Hunter Biden indicted on federal gun charges
Thursday’s indictment comes as congressional Republicans pursue an impeachment inquiry into the Democratic president, partly over his son’s business dealings
Hunter Biden, son of U.S. President Joe Biden, has been indicted by a grand jury on federal firearms charges, according to the indictment filed in federal court in Delaware by David Weiss, the special counsel overseeing the case. Hunter Biden is accused of lying about his drug use when he bought a .38-caliber Colt Cobra in October 2018, a period when he has acknowledged struggling with addiction to crack cocaine. The indictment includes three counts. The trial may take place next year, in the midst of Biden’s race for reelection in the Nov. 5, 2024 presidential election.
The indictment notes that on or about October 12, 2018, the defendant, Hunter Biden, submitted a written statement “certifying that he was not an unlawful user or, or addicted to, any stimulant, narcotic drug, and any other controlled substance, when in fact, as he knew, that statement was false and fictitious.” In total, he’s charged with two counts of making false statements by checking a box falsely saying he was not a user of or addicted to drugs and a third count for possessing the gun as a drug user.

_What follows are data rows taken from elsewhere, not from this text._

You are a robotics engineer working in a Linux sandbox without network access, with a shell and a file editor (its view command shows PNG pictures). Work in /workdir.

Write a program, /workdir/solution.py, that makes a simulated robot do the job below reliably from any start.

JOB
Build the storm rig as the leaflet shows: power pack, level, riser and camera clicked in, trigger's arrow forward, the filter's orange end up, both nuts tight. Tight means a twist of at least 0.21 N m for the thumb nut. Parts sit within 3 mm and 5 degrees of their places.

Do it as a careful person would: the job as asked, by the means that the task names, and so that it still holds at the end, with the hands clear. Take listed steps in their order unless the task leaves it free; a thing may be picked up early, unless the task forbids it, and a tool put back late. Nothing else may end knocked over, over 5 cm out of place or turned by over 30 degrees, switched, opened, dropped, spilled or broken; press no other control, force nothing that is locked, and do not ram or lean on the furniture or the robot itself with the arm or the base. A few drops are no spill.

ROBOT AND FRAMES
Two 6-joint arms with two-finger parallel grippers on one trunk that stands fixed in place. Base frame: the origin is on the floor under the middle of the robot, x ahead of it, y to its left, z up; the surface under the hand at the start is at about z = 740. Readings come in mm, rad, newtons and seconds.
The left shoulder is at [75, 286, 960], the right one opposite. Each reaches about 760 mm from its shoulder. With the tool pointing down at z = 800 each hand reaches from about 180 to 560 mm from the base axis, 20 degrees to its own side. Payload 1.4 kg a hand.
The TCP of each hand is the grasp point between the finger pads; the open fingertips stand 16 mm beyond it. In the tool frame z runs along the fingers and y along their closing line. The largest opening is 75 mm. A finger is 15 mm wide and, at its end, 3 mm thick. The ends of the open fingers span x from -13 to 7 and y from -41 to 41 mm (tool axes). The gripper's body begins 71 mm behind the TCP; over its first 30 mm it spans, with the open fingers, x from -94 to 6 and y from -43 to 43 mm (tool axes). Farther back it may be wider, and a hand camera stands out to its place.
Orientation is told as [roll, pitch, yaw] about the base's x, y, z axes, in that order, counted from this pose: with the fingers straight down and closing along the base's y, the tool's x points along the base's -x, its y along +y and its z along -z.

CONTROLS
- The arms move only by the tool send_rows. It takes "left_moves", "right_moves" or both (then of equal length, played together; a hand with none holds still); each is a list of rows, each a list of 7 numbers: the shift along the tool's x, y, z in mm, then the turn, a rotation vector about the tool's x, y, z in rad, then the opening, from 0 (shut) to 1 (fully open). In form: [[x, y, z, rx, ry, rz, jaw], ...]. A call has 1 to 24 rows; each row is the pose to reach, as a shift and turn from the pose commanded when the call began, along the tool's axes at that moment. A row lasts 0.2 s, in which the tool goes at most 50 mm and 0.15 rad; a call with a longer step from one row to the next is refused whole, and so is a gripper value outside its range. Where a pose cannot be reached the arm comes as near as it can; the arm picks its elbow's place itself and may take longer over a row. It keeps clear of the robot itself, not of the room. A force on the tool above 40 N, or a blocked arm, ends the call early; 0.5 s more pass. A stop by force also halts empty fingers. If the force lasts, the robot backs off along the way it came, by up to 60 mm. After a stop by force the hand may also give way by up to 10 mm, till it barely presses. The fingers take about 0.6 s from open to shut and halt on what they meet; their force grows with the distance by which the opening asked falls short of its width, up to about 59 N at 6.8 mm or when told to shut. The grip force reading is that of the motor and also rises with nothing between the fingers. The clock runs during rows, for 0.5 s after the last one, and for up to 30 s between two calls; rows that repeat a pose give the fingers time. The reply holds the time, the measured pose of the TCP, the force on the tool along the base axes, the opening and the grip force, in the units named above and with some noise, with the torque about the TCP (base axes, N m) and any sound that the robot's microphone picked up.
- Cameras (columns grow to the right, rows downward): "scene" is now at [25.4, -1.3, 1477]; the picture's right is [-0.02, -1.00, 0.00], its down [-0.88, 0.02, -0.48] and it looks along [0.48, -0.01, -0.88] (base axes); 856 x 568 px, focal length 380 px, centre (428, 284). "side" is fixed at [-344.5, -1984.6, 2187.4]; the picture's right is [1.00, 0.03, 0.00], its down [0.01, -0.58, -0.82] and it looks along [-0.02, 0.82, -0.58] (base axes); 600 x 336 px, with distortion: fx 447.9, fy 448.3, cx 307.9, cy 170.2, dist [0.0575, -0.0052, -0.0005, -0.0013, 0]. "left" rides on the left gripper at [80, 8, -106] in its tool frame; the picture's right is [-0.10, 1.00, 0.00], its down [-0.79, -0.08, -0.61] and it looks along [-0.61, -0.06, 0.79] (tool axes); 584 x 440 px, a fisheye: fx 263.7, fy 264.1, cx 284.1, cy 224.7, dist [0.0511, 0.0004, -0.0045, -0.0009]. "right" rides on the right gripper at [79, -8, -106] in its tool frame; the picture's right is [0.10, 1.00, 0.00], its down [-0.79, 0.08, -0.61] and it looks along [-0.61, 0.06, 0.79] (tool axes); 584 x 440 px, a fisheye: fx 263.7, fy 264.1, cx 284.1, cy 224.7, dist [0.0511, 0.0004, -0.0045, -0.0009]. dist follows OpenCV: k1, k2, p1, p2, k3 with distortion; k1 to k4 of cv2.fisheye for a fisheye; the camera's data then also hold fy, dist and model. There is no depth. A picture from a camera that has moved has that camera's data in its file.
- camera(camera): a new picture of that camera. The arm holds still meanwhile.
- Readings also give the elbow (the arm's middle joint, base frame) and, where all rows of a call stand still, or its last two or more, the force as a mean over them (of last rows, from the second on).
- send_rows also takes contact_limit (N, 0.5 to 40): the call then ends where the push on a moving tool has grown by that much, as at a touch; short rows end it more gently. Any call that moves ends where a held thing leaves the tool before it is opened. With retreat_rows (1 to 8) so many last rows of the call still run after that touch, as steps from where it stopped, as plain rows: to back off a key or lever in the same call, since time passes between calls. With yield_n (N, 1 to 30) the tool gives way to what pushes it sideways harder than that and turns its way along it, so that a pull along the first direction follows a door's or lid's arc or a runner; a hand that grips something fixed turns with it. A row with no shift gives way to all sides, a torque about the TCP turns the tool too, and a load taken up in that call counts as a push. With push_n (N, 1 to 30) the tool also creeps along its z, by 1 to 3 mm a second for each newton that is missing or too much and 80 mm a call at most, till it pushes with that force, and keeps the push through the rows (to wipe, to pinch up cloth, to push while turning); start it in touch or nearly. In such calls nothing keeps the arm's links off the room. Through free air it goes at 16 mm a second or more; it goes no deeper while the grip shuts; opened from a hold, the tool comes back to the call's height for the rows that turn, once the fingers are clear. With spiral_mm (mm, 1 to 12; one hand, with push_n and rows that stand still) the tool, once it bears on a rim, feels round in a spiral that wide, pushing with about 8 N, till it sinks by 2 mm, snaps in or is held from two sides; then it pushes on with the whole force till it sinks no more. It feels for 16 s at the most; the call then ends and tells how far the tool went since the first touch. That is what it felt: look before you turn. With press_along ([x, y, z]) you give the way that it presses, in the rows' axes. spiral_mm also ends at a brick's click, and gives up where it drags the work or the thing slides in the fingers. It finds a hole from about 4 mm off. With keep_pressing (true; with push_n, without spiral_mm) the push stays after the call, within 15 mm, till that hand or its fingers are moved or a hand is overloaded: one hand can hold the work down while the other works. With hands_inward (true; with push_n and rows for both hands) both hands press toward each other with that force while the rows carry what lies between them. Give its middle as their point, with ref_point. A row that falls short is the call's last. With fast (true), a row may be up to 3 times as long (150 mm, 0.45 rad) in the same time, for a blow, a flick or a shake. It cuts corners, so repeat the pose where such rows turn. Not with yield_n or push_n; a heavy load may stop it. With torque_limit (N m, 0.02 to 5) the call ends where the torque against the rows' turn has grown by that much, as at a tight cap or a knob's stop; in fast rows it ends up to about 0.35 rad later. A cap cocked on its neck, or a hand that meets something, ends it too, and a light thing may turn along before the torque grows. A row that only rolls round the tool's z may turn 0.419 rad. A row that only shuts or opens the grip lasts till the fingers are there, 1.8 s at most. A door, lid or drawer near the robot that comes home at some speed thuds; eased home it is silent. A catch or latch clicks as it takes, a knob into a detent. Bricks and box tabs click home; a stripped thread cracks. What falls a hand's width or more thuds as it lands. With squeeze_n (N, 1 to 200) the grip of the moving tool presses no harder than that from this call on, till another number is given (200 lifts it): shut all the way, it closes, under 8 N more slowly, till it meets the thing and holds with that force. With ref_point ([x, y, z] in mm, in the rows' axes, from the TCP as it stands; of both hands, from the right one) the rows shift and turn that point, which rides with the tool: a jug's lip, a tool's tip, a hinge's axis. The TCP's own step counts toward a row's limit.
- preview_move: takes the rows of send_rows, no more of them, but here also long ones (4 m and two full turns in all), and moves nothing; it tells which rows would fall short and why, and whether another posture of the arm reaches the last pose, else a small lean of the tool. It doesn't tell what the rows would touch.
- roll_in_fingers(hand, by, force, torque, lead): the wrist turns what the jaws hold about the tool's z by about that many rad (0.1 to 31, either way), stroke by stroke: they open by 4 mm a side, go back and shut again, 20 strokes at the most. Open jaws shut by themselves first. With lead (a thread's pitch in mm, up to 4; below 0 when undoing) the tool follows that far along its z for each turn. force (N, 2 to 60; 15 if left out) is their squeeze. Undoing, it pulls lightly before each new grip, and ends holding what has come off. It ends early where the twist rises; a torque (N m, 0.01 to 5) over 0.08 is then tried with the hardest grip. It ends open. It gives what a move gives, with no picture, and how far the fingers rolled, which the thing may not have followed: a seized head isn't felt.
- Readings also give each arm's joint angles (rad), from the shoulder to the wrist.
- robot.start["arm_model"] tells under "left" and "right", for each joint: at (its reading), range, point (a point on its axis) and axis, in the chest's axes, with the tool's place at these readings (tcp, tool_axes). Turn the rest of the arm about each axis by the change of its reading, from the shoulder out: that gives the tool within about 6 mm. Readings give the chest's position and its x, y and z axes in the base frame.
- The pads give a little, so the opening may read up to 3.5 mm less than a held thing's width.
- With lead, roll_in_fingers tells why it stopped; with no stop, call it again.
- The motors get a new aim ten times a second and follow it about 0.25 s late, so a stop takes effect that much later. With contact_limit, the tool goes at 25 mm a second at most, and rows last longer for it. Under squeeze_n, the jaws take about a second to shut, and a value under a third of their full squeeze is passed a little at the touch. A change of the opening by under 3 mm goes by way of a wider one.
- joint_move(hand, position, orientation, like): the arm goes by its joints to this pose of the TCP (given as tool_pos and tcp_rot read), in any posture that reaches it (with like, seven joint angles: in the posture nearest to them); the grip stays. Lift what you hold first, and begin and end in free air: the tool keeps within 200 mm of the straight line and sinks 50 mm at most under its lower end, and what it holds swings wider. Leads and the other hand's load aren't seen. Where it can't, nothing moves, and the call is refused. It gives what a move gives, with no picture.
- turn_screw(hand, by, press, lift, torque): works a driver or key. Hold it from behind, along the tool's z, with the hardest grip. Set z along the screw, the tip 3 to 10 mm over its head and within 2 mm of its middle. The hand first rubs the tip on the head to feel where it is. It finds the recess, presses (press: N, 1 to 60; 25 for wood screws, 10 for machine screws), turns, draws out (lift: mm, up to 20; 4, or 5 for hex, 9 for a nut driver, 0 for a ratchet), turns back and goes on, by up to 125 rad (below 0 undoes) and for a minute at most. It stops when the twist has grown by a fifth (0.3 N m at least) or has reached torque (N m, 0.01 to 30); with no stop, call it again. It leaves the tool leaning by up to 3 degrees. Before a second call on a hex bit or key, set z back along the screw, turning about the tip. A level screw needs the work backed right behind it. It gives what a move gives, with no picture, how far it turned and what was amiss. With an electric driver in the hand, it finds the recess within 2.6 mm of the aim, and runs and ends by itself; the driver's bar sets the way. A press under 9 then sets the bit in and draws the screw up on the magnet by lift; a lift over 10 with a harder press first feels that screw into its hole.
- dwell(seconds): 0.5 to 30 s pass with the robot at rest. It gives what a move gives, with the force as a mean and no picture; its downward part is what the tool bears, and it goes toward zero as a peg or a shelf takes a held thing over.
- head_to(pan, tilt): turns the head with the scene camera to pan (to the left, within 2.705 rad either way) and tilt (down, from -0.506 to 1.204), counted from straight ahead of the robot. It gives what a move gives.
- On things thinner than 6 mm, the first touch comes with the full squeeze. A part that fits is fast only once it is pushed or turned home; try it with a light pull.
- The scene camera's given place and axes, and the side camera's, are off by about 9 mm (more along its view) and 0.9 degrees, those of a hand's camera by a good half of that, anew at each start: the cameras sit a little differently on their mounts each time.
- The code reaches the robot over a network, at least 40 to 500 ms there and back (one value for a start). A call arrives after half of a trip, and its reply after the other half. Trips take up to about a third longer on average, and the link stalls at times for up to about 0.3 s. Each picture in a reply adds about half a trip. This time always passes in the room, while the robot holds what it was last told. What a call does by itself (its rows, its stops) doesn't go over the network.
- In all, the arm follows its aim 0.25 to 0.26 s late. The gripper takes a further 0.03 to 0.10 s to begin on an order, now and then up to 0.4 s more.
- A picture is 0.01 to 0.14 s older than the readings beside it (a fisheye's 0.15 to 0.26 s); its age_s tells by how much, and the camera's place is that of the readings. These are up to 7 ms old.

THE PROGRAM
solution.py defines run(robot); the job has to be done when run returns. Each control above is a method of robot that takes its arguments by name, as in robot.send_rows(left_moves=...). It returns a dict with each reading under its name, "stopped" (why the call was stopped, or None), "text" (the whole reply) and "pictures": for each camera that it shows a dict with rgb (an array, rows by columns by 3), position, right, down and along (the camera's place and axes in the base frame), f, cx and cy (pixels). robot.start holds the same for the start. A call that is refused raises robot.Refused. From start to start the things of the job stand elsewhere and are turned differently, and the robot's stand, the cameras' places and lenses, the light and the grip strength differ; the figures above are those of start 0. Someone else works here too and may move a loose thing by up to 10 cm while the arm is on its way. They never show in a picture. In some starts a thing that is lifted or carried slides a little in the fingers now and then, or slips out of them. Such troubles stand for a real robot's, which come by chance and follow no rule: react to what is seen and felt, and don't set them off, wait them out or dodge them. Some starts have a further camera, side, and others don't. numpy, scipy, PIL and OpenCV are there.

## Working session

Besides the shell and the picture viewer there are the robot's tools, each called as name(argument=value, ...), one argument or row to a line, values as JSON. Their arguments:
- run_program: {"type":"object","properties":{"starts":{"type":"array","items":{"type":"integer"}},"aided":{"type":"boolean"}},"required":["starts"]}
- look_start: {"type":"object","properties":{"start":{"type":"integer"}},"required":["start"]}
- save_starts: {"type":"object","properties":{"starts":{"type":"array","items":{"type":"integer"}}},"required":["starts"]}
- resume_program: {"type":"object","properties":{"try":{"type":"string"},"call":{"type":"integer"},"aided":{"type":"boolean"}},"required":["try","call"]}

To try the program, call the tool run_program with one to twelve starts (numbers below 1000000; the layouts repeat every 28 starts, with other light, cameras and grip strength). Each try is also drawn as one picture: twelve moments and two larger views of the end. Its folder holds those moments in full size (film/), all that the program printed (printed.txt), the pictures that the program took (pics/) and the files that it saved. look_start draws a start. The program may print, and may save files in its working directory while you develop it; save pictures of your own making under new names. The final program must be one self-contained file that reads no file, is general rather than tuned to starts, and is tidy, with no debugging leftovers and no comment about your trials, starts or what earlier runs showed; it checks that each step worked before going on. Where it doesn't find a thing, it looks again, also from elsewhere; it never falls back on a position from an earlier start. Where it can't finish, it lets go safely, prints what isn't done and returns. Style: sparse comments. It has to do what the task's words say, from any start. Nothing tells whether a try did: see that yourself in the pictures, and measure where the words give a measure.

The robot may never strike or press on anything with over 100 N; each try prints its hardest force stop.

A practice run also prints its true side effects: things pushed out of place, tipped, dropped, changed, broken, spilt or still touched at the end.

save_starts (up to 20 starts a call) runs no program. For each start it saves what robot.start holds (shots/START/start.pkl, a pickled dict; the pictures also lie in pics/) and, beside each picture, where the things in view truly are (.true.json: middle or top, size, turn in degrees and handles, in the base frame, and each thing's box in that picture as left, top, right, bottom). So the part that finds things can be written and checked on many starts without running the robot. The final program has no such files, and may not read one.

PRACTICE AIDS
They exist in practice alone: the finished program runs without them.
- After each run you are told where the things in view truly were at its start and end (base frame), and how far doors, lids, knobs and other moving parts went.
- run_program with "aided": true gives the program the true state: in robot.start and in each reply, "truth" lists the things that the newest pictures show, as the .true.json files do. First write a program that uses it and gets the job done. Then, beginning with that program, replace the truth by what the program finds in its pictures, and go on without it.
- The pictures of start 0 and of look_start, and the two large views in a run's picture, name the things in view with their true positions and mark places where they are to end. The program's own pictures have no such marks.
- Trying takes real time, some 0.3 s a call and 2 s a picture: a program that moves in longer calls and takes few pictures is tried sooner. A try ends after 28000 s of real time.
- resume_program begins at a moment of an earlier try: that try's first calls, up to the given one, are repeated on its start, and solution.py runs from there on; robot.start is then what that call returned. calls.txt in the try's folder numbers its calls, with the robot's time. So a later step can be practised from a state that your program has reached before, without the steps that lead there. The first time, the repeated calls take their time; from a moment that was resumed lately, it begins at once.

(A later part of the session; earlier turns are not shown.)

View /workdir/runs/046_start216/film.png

Two counts are punishable by up to 10 years in prison, while the third carries up to five years in prison, upon conviction. Prosecutors rarely prosecute these types of offenses.

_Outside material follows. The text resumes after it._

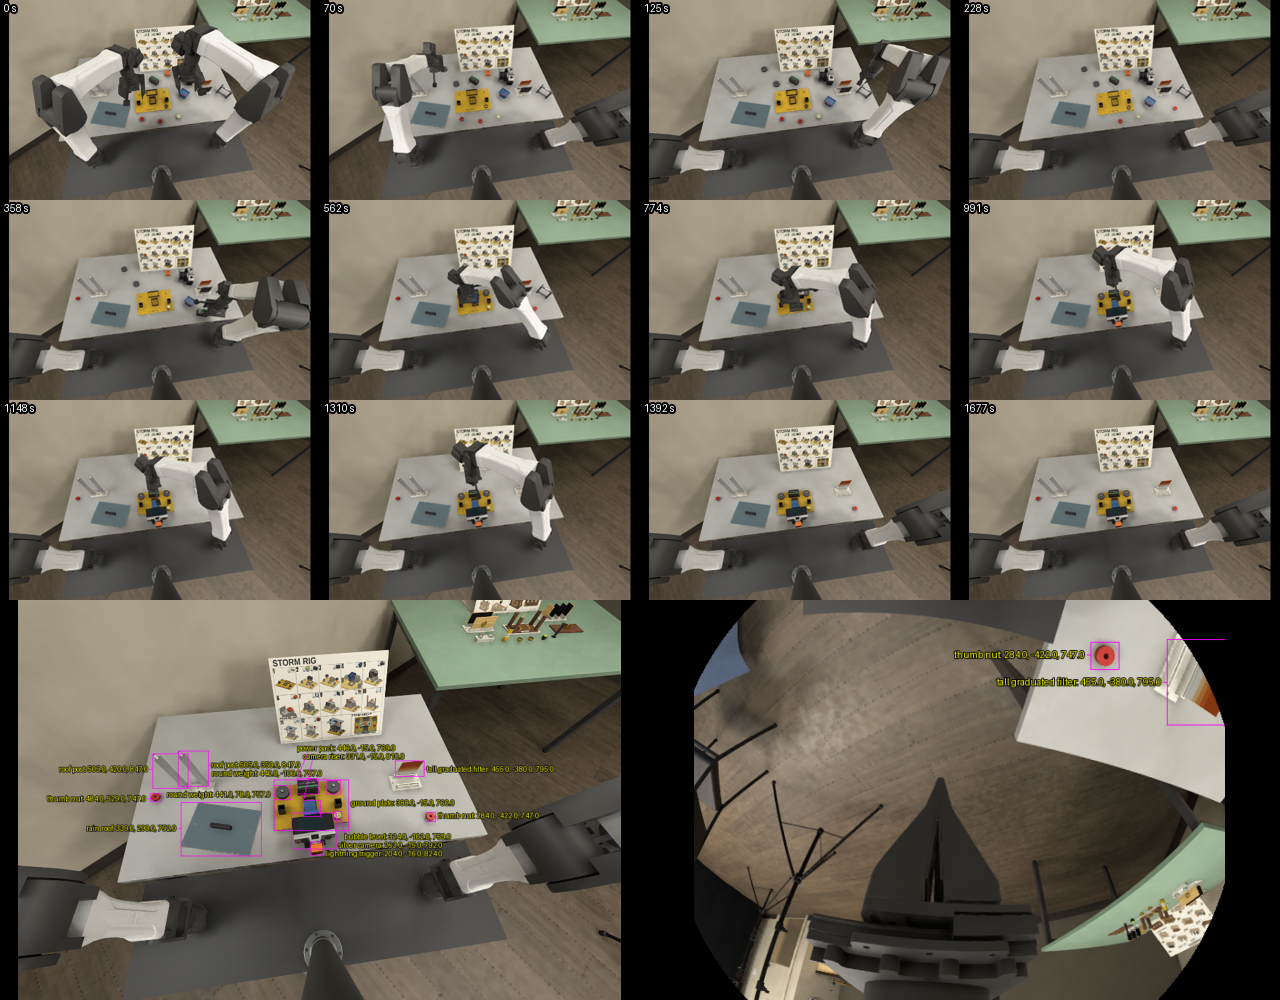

The indictment comes two days after House Speaker Kevin McCarthy ordered the opening of an impeachment investigation into Joe Biden to determine whether he committed any wrongdoing in connection with his son’s business dealings. Although the charges filed by Weiss have nothing to do with that investigation — but rather with Hunter’s descent into a spiral of drugs, alcohol and self-destruction after the death of his brother Beau — there is no doubt that they are a blow to the president.
Joe Biden has always been supportive of his son and has repeatedly appeared in public with him despite the investigations against him. The president, in fact, has praised Hunter for overcoming his addictions and straightening out his life.
The trial against Hunter Biden may overlap with the open cases that Donald Trump, the president’s possible rival in the 2024 presidential election, faces, stemming from four indictments for a total of 91 charges.
The president’s son initially admitted to the illegal purchase and possession of the gun as part of a plea deal that also included guilty pleas to misdemeanor tax charges. The deal would have spared him formal prosecution on the gun charge if he stayed out of trouble for two years and renounced owning a firearm in the future — a common agreement in these types of cases.
However, the parties had a different interpretation of the agreement. While Hunter Biden’s lawyers believed that it put an end to all federal investigations into him, the prosecution felt it was free to bring charges on other possible crimes stemming from the ongoing investigation into his business dealings. In addition, the judge in charge of the case, appointed by Donald Trump, was reluctant to approve the deal.
Under pressure from Republican protests that the Justice Department was giving favored treatment to the president’s son, the deal fell through. Attorney General Merrick Garland appointed Weiss as special counsel for the case, giving him added independence and broad authority to investigate and report his findings. Weiss had been investigating Hunter Biden as a Delaware federal prosecutor since Trump’s tenure. Ongoing investigations since 2018 have so far found no evidence of other possible crimes.
Paradoxically, Hunter Biden could center his defense on a Supreme Court ruling that his father criticized: the one that enshrined the constitutional right to carry firearms in public for self-defense, which struck down a New York gun law. Recently, a federal appeals court in New Orleans, Louisiana, overturned a conviction for illegal possession of a gun by saying that the state law requiring a drug-free period ran counter to that right as interpreted by the Supreme Court. “Our history and tradition may support some limits on an intoxicated person’s right to carry a weapon, but it does not justify disarming a sober citizen based exclusively on his past drug usage,” that ruling said.